Вот кто относится к нему безжалостно — Марья Васильевна! Что только он не делал для нее! Он приносил ей билеты в театр, а сам оставался дома. Он дарил ей цветы. Я слышал, как он просил ее поберечь себя и бросить службу. Так же внимателен он был и к ее гостям. Стоило только кому—нибудь придти к Марье Васильевне, как сейчас же являлся и он. Очень радушный, веселый, он затевал с гостем длинный разговор, а Марья Васильевна сидела на кушетке, мрачно сдвинув брови, и курила.

Особенно любезен он был, когда приходил Кораблев. Без сомнения, он считал, что «Усы» — его гость, потому что сразу же тащил его к себе или в столовую и не давал говорить о делах. Вообще все оживлялись, когда приходил Кораблев, в особенности Марья Васильевна. В новом платье с белым воротничком, она сама накрывала на стол, хлопотала и становилась еще красивее. Она даже смеялась иногда, когда, расчесав перед зеркалом усы, Кораблев начинал шумно ухаживать за старушкой. Николай Антоныч тоже смеялся и бледнел. У него была эта странная черта — он бледнел, от смеха.

Меня он не любил — я долго не догадывался об этом. Сперва он только удивлялся, встречая меня, потом он стал морщиться и как—то неприятно втягивать воздух носом. Потом начались поучения:

Как ты сказал — «спасибо»? — Он услышал, как я за что—то сказал старушке спасибо. — А ты знаешь, что такое «спасибо»? Имей в виду, что в зависимости от того, знаешь ли ты это или не знаешь, понимаешь ли, или не понимаешь, может тем или иным путем пойти и вся твоя жизнь. Мы живем в человеческом обществе, и одной из движущих сил этого общества является чувство благодарности. Может быть, тебе известно, что у меня был некогда брат. Неоднократно в течение всей его жизни я оказывал ему как нравственную, так и материальную помощь. Он оказался неблагодарным. И что же? Это крайне пагубно отразилось на его судьбе.

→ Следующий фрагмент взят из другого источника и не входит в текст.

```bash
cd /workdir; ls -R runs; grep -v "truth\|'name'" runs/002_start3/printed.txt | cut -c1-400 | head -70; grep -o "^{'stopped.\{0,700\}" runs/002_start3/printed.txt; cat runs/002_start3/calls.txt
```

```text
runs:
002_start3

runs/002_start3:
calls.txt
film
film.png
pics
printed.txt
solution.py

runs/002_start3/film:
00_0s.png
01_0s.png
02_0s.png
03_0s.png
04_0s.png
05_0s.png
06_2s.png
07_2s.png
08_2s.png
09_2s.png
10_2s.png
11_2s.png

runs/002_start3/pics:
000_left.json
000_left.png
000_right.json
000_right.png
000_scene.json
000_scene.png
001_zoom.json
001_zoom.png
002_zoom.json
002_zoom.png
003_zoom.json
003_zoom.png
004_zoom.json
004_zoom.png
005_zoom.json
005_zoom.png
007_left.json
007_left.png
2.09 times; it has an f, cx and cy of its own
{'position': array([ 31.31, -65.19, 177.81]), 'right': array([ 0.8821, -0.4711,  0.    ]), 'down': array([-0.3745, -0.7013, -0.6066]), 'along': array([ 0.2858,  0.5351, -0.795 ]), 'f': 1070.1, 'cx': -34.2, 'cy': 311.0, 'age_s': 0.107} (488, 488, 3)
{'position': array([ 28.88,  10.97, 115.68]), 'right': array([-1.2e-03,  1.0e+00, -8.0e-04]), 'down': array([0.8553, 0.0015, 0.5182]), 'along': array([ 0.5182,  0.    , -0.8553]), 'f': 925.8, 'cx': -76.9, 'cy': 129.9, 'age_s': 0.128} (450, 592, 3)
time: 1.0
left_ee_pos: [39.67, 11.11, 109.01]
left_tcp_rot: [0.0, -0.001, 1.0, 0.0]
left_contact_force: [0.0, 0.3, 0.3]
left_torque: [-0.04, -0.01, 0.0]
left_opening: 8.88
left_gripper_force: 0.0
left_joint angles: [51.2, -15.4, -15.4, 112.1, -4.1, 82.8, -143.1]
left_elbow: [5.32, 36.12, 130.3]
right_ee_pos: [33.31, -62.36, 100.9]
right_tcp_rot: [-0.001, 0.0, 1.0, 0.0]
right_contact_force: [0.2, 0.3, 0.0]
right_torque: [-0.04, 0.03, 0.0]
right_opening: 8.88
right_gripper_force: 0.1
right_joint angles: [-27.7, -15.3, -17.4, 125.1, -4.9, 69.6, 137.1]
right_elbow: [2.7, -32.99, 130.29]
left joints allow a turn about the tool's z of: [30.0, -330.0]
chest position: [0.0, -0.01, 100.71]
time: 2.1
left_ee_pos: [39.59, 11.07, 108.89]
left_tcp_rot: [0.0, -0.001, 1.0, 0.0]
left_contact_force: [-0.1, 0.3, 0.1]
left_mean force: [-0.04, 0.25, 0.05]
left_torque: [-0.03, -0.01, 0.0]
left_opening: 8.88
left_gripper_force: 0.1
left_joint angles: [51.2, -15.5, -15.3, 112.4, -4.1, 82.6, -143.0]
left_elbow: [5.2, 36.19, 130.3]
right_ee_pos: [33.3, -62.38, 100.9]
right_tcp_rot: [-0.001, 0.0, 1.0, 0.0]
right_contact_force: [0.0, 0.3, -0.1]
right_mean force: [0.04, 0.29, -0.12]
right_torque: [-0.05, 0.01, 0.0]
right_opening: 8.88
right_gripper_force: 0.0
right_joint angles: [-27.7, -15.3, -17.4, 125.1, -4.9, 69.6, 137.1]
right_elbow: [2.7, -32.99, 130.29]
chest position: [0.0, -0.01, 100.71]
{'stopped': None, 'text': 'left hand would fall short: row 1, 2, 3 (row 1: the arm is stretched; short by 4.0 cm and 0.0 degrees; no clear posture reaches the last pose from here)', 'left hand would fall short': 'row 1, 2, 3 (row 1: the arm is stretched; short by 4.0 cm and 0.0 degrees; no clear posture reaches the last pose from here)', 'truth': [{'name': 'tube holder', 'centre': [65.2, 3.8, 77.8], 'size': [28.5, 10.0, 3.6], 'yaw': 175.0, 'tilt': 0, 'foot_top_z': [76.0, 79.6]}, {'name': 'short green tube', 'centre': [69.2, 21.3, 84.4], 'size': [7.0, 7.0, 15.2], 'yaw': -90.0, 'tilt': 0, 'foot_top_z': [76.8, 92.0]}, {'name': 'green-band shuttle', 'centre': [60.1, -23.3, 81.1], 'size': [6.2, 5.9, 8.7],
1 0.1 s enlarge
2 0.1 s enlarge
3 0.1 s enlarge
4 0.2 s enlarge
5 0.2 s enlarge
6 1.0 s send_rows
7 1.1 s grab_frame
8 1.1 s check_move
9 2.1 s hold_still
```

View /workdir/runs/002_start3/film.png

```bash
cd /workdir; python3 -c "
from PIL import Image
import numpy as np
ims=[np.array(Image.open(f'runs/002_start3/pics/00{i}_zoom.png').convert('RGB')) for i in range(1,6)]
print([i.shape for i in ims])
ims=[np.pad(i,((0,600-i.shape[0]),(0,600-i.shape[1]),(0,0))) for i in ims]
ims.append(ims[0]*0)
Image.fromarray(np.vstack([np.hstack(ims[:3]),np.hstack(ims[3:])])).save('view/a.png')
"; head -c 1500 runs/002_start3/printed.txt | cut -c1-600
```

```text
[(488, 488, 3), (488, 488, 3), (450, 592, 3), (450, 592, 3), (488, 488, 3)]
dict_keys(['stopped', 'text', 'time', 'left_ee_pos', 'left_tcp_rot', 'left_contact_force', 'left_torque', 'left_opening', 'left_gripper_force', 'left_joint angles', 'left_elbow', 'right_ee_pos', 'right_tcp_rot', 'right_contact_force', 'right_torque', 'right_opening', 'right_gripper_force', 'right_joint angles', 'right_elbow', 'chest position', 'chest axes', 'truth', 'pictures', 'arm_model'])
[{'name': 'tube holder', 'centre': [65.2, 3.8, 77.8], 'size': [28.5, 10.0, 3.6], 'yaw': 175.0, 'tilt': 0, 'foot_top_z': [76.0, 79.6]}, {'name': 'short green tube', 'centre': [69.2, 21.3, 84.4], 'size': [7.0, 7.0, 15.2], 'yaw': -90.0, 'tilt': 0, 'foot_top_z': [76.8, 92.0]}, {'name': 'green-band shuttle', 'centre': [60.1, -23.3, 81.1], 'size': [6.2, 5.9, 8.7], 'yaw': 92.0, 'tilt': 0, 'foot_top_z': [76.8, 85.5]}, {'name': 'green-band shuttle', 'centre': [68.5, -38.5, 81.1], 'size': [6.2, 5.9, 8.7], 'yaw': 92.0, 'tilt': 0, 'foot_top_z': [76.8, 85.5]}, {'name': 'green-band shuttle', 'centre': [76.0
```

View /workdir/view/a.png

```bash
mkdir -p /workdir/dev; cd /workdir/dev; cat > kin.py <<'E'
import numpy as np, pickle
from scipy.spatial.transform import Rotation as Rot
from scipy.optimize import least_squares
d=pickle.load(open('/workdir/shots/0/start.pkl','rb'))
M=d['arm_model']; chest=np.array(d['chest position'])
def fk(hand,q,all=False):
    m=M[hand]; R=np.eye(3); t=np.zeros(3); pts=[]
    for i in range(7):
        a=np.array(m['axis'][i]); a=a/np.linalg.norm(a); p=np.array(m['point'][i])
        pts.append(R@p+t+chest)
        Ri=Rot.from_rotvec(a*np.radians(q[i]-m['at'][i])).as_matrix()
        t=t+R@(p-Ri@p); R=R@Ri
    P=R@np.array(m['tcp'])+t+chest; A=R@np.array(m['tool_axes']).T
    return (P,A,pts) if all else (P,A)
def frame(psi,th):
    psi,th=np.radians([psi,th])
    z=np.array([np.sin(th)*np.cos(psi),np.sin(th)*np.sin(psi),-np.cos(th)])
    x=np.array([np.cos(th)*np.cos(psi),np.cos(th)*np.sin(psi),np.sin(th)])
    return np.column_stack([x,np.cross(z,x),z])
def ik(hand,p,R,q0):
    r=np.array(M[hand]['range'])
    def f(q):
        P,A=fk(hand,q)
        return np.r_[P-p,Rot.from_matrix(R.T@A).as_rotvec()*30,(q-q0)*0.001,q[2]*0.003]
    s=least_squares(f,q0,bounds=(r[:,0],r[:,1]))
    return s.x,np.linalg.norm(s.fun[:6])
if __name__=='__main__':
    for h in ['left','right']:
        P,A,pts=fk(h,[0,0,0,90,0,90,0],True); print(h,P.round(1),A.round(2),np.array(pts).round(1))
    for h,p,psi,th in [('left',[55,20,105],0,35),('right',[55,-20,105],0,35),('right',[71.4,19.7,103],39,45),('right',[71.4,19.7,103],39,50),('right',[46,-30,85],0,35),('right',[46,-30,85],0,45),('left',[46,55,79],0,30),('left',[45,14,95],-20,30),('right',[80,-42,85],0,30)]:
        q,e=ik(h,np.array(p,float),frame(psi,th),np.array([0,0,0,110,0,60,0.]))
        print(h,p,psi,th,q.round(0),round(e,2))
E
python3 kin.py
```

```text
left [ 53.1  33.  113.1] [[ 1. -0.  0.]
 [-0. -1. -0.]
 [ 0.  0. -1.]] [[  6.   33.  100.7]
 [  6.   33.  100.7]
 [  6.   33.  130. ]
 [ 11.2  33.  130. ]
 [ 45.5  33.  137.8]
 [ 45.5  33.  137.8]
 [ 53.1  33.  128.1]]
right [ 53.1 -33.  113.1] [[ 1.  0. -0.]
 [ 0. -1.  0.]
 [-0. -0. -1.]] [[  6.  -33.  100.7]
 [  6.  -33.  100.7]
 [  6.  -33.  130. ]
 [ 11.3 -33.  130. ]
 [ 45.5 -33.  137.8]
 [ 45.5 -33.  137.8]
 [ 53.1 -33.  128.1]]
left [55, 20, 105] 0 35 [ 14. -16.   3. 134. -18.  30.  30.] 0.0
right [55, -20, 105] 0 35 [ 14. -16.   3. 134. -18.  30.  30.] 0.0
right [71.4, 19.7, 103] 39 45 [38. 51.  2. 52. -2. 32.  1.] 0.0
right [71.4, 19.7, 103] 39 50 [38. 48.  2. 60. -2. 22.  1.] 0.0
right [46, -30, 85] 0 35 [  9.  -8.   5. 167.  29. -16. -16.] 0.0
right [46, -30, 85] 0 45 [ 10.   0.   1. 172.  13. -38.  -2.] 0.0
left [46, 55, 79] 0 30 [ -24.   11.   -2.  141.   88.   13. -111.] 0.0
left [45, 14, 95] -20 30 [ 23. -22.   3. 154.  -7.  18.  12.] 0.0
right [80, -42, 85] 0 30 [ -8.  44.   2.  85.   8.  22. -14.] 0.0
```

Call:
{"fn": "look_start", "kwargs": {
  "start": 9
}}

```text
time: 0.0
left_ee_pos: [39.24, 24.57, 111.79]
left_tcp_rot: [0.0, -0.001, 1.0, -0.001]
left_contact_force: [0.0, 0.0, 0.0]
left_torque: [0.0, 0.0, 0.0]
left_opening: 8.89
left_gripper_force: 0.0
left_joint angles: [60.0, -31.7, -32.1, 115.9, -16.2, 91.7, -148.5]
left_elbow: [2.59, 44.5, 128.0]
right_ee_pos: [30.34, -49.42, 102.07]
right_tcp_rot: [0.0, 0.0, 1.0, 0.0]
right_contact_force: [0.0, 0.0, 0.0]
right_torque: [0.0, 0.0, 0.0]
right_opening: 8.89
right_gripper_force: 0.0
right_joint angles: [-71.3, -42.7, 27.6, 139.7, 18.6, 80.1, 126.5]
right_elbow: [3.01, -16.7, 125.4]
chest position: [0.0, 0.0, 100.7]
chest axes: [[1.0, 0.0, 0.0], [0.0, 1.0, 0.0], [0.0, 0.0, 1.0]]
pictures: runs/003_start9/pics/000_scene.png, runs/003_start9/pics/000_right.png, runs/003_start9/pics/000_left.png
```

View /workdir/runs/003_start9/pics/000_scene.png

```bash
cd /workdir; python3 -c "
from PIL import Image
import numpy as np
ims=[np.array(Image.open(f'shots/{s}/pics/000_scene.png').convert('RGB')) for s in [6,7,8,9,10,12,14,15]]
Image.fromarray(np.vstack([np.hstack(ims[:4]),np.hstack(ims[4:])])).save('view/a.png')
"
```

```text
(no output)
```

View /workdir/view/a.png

Слушая его, я как—то начинал чувствовать заплаты на штанах. Да, на лане плохие сапоги, я — маленький, грязный и слишком бледный. Я — это одно, а они, Татариновы, совсем другое. Они богатые, а я бедный. Они умные и ученые, а я дурак. Было над чем подумать!

Кстати сказать, Николай Антоныч не только со мной разговаривал о своем двоюродном брате. Это была его любимая тема. Он утверждал, что всю жизнь заботился о нем, начиная с детских лет, в Геническе, на берегу Азовского моря. Двоюродный брат был из бедной рыбачьей семьи и, если бы не Николай Антоныч, так и остался бы рыбаком, как его отец, дед и все Предки до седьмого колена. Николай Антоныч, «заметив в мальчике недюжинные способности и пристрастие к чтению», перетащил его из Геническа в Ростов—на—Дону и стал хлопотать, чтобы брата приняли в мореходные классы. Зимой он выплачивал, ему «ежемесячное пособие», а летом устраивал матросом на суда, ходившие между Батумом и Новороссийском. При его непосредственном участии брат поступил охотником на флот и сдал экзамен на морского прапорщика. С большим трудом Николай Антоныч выхлопотал для него разрешение держать за курс морского училища, а потом помог деньгами, когда по окончании училища брату нужно было заказать себе новую форму. Словом, он сделал для него очень много — понятно, почему он так любил о нем вспоминать. Он говорил медленно, подробно, и женщины слушали его с каким—то напряженным благоговением.